175 Jahre Schwarz-Rot-Gold

■ Burschenschafter halten an Deutschen Grenzen von 1937 fest / In der DDR gibt es mittlerweile achtzehn Verbindungen / Rechtsextremismus-Vorwürfe wurden zurückgewiesen

Berlin (taz) - Die „Wiege von Schwarz-Rot-Gold“ wird gerettet. Die Wiege, das ist der Gasthof „Zur grünen Tanne“, wo gestern vor genau 175 Jahren in Jena die „Urburschenschaft“ gegründet wurde. Und der Retter, das ist die „Deutsche Burschenschaft“ (DB), mit 130 Verbindungen der zweitgrößte Dachverband der korporierten Burschenschafter, der das historische Gasthaus am Stadtrand von Jena dem Abrißbagger abgetrotzt hat.

175 Jahre nach Gründung gibt es viel zu feiern: Als Gesamtverband „nach 40 Jahren Exil“ an die Wiege der Entstehung nach „Mitteldeutschland“ zurückkehren zu können, die Entstehung von bisher 18 eigenständigen Verbindungen in der DDR bejubeln und nicht zuletzt den Tag der deutschen Einheit am 17. Juni auf der Wartburg feiern zu können.

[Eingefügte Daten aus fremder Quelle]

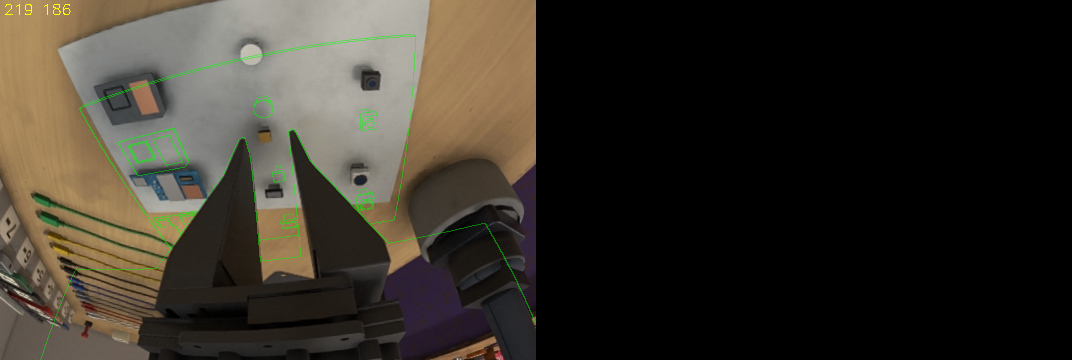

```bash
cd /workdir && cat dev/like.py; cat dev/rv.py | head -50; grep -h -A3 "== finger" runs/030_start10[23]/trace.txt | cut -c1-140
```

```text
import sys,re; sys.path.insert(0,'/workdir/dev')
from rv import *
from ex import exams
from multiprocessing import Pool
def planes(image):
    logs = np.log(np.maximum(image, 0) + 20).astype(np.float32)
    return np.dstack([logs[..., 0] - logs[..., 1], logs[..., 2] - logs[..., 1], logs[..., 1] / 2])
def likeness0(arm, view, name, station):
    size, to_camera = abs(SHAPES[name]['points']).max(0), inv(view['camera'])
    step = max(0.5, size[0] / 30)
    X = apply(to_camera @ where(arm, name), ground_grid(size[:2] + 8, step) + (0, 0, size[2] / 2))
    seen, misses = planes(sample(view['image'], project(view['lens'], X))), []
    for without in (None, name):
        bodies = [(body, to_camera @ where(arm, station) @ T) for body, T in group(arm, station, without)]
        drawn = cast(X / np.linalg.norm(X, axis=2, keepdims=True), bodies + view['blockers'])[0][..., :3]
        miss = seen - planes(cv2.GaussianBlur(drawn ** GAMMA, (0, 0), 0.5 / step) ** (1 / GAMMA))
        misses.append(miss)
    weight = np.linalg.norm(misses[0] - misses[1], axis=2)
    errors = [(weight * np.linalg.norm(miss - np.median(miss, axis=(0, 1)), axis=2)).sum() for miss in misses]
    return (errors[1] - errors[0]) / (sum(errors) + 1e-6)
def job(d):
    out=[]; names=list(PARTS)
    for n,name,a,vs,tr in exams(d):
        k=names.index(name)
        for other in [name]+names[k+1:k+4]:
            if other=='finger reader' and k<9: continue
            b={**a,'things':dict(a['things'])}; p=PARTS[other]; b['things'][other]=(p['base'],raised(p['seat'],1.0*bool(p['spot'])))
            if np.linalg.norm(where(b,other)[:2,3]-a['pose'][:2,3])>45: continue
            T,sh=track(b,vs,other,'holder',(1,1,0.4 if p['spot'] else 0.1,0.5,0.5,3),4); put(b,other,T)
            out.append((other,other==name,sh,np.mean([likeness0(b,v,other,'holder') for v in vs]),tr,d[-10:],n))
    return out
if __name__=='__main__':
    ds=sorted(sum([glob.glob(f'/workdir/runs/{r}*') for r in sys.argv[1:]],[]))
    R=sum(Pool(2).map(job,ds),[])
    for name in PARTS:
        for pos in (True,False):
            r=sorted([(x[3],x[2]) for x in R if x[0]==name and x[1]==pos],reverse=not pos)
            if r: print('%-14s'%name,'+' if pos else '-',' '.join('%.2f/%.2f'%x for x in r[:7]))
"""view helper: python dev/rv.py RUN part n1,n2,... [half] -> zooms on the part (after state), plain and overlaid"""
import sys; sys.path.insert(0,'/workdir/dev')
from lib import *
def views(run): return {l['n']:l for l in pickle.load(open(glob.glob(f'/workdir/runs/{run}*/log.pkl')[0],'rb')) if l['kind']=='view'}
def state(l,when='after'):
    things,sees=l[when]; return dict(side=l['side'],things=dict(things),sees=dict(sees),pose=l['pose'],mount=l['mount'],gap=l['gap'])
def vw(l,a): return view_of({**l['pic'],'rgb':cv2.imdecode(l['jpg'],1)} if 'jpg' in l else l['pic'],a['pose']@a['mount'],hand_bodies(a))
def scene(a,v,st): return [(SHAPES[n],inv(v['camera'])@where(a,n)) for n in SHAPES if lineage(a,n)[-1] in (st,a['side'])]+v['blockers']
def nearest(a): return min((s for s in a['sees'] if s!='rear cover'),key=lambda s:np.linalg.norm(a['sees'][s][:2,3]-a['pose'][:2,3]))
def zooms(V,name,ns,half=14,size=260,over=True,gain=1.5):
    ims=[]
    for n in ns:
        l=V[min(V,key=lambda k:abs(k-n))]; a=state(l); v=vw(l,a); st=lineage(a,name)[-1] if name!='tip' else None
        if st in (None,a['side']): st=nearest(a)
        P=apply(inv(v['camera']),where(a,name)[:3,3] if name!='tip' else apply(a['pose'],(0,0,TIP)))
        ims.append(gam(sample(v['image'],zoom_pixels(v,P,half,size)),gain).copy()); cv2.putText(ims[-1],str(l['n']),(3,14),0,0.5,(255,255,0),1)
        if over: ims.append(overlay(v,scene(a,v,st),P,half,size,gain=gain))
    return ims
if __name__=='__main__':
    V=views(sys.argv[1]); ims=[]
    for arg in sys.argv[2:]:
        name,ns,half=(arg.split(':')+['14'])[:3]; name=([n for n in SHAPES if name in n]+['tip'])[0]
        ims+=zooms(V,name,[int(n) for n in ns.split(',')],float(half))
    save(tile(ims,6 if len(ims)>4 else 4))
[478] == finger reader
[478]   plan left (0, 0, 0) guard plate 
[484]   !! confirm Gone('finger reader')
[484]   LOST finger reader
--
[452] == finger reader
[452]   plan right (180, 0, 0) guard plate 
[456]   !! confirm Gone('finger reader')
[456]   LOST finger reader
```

1815 habe es gegolten, die napoleonischen Fremdherrschaft abzustreifen, erklärten gestern drei der „Alten Herren“ von der Deutschen Burschenschaft bei einer Pressekonferenz in Ost-Berlin. Sie sahen historische Parallelen. Jetzt gehe es darum, das alte SED-Regime vollständig abzuschaffen.

Wenn am 17. Juni auf der Wartburg gefeiert wird, werden aus Studentenmund wieder einmal alle Strophen des Deutschlandliedes ertönen. „Wir halten an den drei Strophen fest“, erklärten die Verbandchefs, und aus ihrer Sicht mag das ja auch schlüssig erscheinen. Sie hielten auch gestern an einer Wiedervereinigung in den Grenzen von 1937 fest. Beim ersten Wartburgtreffen der Korporierten im vergangenen März war nach Zeitungsberichten aber nicht nur „Deutschland, Deutschland über alles“ gegrölt worden. Die trunkenen Studenten forderten beispielsweise auch den Anschluß Österreichs. Ganz so sei es nicht gewesen, sagte der Sprecher der drei „alten jenaischen Burschenschaften“ Gebietsansprüche seien keinesfalls aufgestellt worden. Er verwahrte sich: „Ich bin es leid, daß uns die Medien in die rechtsextremistische Ecke stellen.“ Wie in jedem Verband gebe es politische Flügel. Der überwiegende Teil der 22.000 „Alten Herren“ und der zwei- bis dreitausend „aktiven“ Studenten bewege sich in der „liberalen Mitte“. Extremismus finde unter den Burschenschaftern nicht statt, das politische Engagement, das von den Mitgliedern gefordert werde, bewege sich ausschließlich auf dem Boden des Grundgesetzes. Man setze sich zwar für die Minderheitenrechte der Deutschen im Ausland ein (wie beispielsweise in Südtirol), von einer staatlichen Vereinigung sei aber nirgends die Rede.